Politique irakienne dans la tourmente: instabilité et chaos à l’horizon

À la suite de la nomination d’Adnan al-Zarfi (Zurufi ou Zurfi) au poste de premier ministre par le président Barham Saleh, l’Irak entre dans une phase critique. Le bloc chiite est divisé. Les 30 jours donnés à al-Zarfi pour former son cabinet pourraient permettre d’atteindre le quorum nécessaire à la formation de ce nouveau cabinet, mais aussi entraîner des troubles ou même la partition de l’Irak. Qu’est-ce qui a poussé le président Saleh à nommer al-Zarfi?

En 2018, le président du parlement Mohamad Halbousi a proposé la nomination de Barham Saleh au poste de président de l’Irak. La proposition a été adoptée par « Al-Fateh », la plus grande coalition chiite, avec l’accord des sunnites. Le leader kurde Massoud Barzani et l’envoyé spécial du président des USA Brett McGurk étaient contre la nomination de Saleh. C’était le major général du Corps des gardiens de la Révolution iranienne Qassem Soleimani qui avait fait pression pour que Barham Saleh devienne président. Une fois nommé, Saleh a promis à Soleimani qu’il serait « meilleur que Mam Jalal » (l’oncle Jalal Talabani, un des plus proches alliés de l’Iran). Une fois Saleh élu, la coalition « Al-Fateh » lui a demandé de nommer Adel Abdel Mahdi au poste de premier ministre, ce qu’il a fait. Un an plus tard, la Marjaya à Nadjaf a appelé Abdel Mahdi à démissionner en réponse aux manifestations dans la rue appelant à des réformes, à la mise en place des infrastructures nécessaires et à de meilleures possibilités d’emploi.
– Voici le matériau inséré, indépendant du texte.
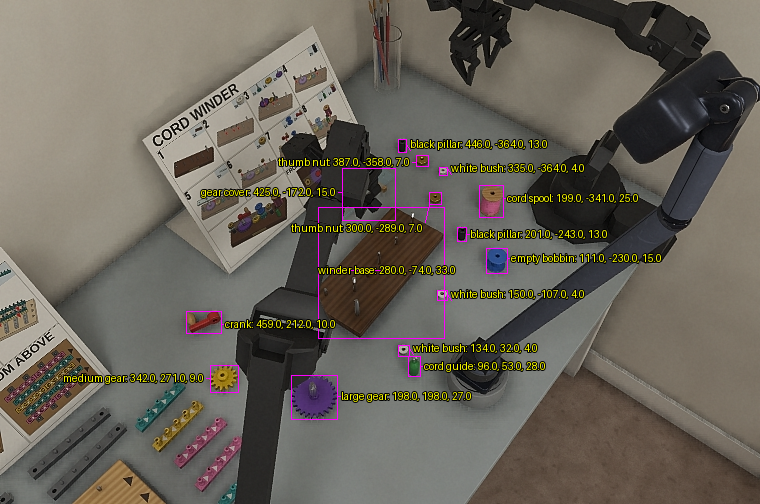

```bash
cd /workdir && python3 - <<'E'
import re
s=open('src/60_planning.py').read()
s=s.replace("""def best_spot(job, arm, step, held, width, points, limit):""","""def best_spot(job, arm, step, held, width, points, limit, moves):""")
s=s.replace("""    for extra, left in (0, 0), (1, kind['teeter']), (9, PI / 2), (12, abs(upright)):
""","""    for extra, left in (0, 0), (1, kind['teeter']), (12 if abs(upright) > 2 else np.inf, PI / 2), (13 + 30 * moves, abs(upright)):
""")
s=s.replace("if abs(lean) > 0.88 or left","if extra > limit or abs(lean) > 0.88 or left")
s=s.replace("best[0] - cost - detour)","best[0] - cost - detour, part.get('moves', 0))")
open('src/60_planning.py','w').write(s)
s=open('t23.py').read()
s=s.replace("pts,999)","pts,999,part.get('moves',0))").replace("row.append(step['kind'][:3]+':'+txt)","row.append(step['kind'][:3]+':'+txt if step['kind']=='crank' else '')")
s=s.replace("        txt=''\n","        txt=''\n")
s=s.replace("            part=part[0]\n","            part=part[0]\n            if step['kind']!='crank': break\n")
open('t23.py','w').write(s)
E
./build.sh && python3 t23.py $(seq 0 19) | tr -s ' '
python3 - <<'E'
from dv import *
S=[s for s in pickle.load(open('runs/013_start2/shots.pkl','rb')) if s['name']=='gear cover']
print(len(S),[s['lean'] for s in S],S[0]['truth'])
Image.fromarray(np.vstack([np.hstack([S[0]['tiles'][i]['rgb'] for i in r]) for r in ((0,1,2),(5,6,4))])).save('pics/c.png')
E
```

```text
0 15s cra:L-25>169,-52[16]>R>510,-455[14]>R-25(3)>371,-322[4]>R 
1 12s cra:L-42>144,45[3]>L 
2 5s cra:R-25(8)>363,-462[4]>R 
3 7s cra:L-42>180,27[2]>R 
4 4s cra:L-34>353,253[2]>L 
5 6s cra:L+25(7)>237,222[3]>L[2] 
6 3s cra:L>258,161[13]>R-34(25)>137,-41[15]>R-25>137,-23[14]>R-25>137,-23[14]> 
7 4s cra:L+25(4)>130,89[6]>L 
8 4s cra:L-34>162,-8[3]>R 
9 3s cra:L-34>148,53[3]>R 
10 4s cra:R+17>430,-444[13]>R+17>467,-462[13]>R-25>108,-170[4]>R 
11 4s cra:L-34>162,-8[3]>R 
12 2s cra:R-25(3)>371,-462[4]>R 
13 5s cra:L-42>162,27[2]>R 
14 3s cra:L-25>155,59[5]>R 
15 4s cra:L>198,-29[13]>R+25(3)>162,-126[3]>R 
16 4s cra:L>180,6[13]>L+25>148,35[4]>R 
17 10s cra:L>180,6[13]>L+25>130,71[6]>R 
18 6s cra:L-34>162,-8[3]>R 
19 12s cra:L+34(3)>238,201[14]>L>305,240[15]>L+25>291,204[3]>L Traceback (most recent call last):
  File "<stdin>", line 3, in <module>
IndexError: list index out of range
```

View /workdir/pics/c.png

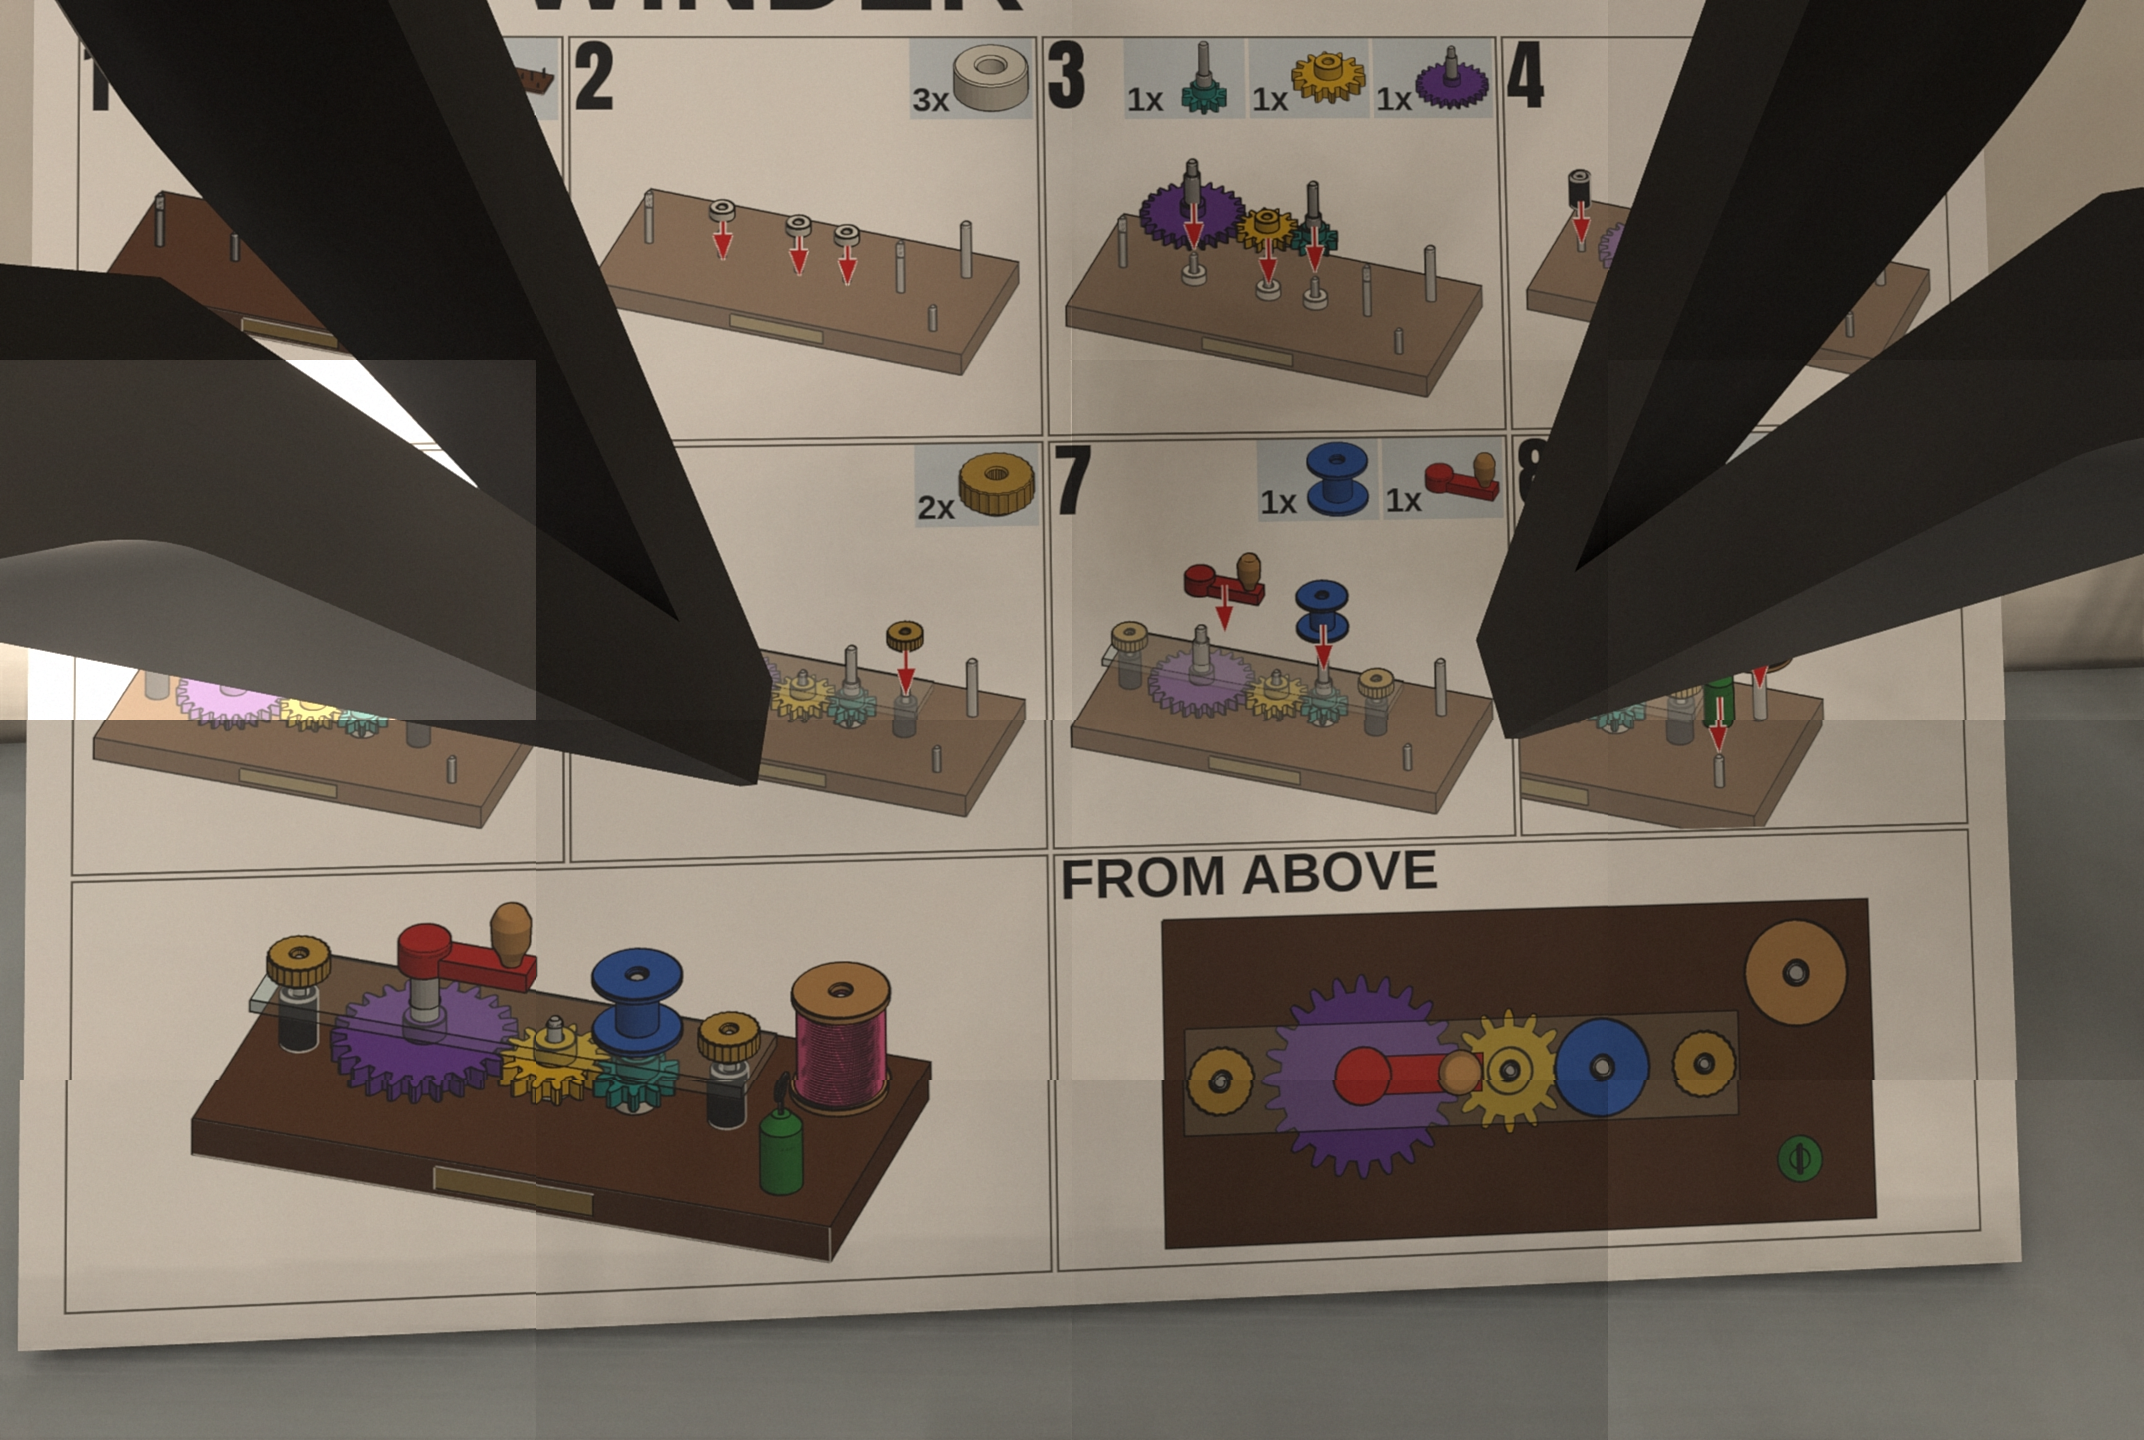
Soleimani a alors rencontré les dirigeants chiites qui ont tous accepté (sauf Hadi al-Ameri, qui voulait devenir premier ministre de l’Irak) de proposer la nomination de Qusay al-Suheil. Al-Fateh a soumis son nom au président Barham Salih, qui a refusé d’obtempérer pour aussitôt partir quelques jours à Erbil, le temps qu’il fallait pour que la rue rejette la nomination d’al-Suheil. C’est que Sayyed Moqtada al Sadr (qui rejetait la nomination d’al-Suheil) avait contacté le président Saleh pour l’informer que c’est lui qui représentait la plus grande coalition, appelée « Sairoun ». Saleh, qui craignait la réaction de Moqtada, a alors transmis une lettre au parlement et à la cour constitutionnelle pour leur demander une définition de « la plus grande coalition ». Personne n’a toutefois réussi à répondre clairement à cette requête.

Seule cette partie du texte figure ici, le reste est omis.